Good journalists are good at listening and observing. But when you listen to a man barely holding himself together with a thread, as he narrates to you in painstaking detail the massacre he witnessed, you are witnessing it too. And if you observe closely the body language of a mother who recently lost a daughter to war, you will feel her pain too. When you watch a child go from carefree and gregarious to panicky and frightened in an instant, in response to the loud blast of a rocket attack or the buzz of a warplane above, you will feel upset too.

As journalists, we tend to hide behind our notebook or camera, but that saves us only for the moment. In my experience, the emotions come after leaving the scene, when the brain disengages from the pressures of storytelling and deadlines.

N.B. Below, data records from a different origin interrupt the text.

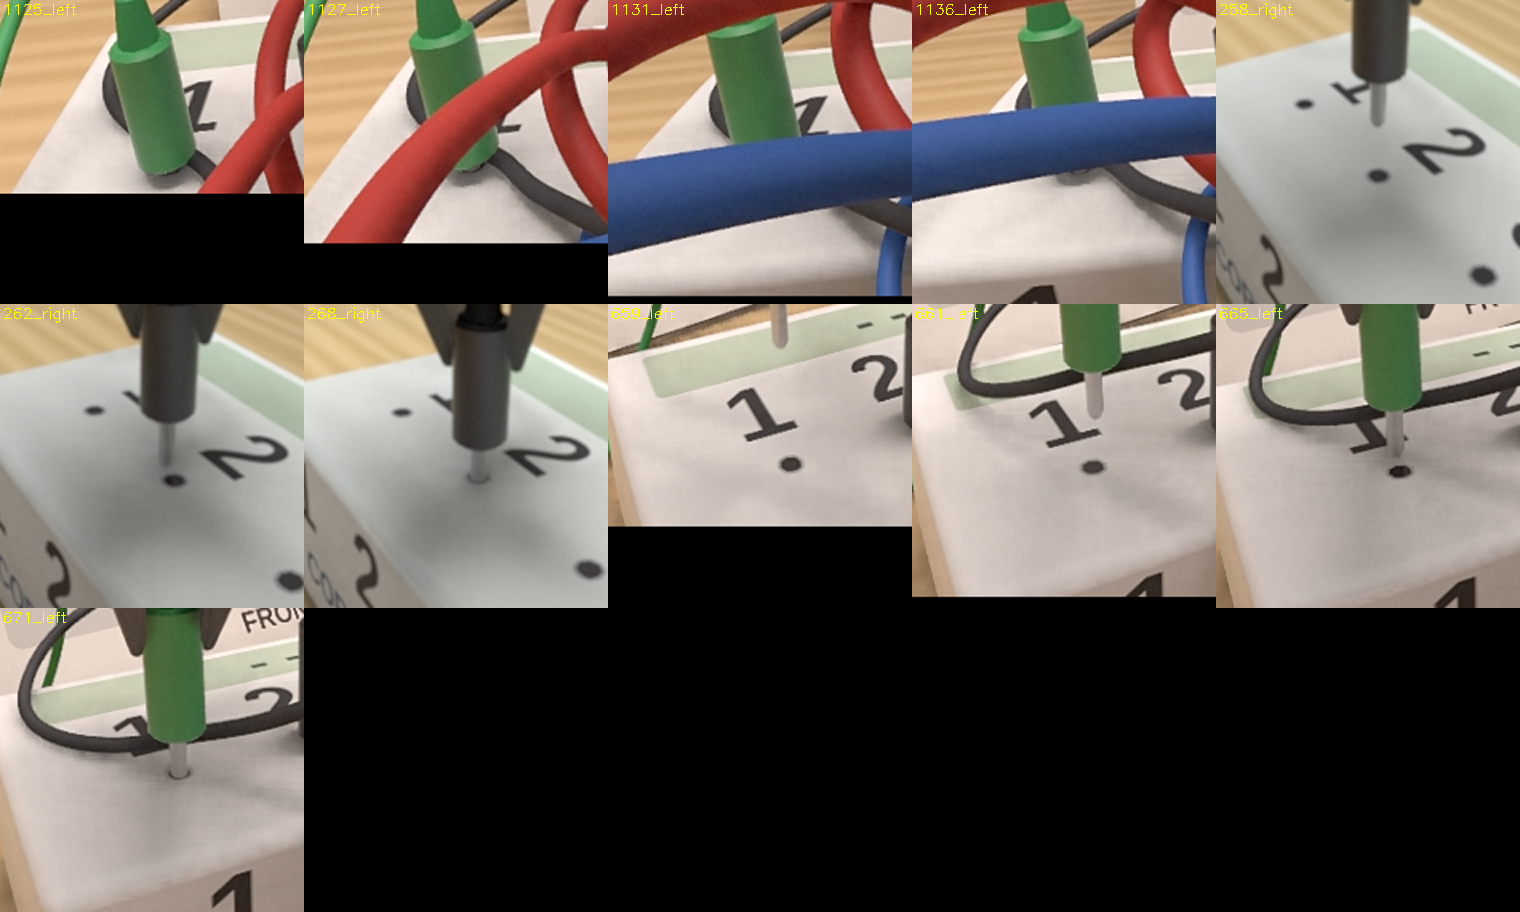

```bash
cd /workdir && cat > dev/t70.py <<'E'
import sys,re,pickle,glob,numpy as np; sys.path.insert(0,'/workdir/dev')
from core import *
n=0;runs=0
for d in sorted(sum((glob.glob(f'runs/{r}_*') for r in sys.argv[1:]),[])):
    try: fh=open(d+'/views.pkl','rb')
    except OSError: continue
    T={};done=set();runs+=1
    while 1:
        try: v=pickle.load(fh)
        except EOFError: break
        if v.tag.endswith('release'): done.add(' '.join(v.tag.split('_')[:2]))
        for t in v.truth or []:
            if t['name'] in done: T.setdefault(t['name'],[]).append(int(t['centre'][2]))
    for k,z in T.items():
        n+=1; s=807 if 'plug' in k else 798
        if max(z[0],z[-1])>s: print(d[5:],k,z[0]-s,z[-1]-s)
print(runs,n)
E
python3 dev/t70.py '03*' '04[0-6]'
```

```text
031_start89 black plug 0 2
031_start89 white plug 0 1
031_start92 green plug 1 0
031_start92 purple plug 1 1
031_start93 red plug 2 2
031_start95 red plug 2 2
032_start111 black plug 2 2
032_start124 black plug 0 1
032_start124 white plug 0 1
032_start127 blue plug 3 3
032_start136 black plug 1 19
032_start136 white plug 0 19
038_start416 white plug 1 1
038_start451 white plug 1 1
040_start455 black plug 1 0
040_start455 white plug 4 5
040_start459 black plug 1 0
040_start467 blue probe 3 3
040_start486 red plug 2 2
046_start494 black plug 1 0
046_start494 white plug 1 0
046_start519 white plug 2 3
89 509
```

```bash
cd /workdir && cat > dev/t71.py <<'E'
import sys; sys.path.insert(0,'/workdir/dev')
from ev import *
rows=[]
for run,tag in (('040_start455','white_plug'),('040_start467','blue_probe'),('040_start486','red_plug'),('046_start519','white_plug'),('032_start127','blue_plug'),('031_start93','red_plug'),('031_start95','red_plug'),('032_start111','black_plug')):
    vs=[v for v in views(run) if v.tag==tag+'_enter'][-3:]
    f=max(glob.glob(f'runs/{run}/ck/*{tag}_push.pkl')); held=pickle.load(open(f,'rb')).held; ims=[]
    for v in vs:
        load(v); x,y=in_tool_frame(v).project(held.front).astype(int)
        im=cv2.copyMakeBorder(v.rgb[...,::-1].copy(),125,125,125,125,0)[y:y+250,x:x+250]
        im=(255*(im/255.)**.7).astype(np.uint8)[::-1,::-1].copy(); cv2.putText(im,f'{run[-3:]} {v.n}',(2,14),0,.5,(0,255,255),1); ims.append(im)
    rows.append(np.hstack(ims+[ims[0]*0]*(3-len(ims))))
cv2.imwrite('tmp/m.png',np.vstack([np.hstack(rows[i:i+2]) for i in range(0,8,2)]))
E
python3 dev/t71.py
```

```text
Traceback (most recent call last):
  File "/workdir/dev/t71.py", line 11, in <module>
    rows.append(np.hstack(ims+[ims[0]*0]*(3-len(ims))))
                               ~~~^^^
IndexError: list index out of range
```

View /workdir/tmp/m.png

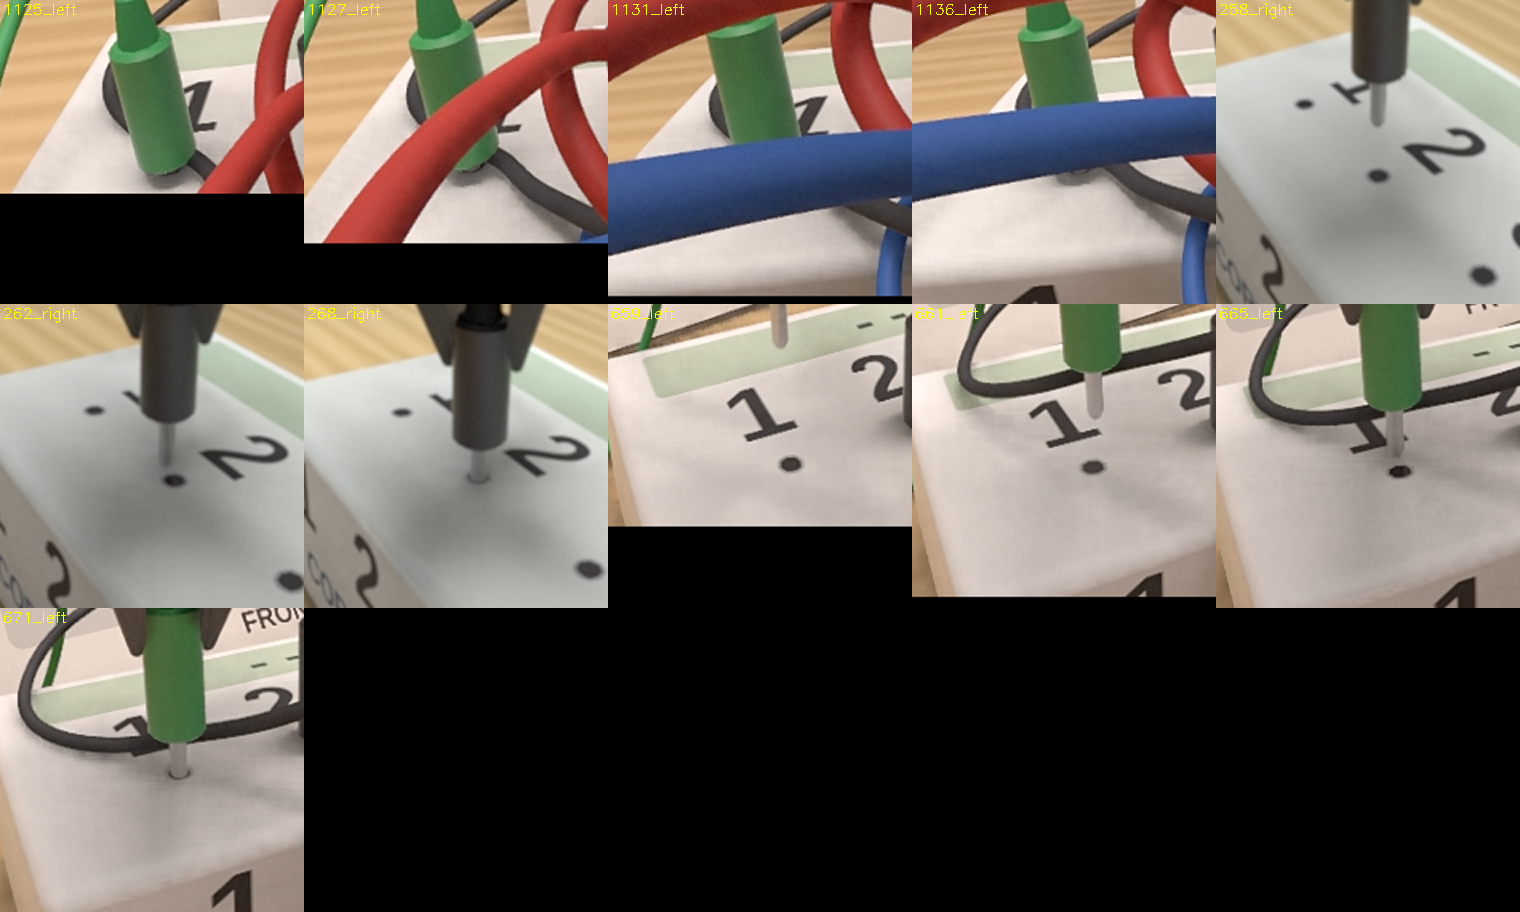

Nothing in our training prepares us for it, though I suspect it is what drives many journalists to go back to the beat.

Also, in all fairness, even as a freelancer I have had access to invaluable field counseling both for personal safety and general well-being.

But the reality of our work still begs the question: Why do we do what we do?

The answer depends on whom you ask.

NPR’s former Beirut Bureau Chief and colleague Kelly McEvers captured this in a brutally honest personal radio essay titled Diary of A Bad Year: A War Correspondent’s Dilemma, where she describes her search within.

A dear friend of mine who stopped reporting from conflict zones after she was attacked and raped while on assignment told me she went into the field to tell the untold stories. Today, she has no regrets, and feels her work was important.

As for me, perhaps it is personal. Syria is my birthplace and my ancestral home. And at least at this moment, I cannot imagine doing anything else.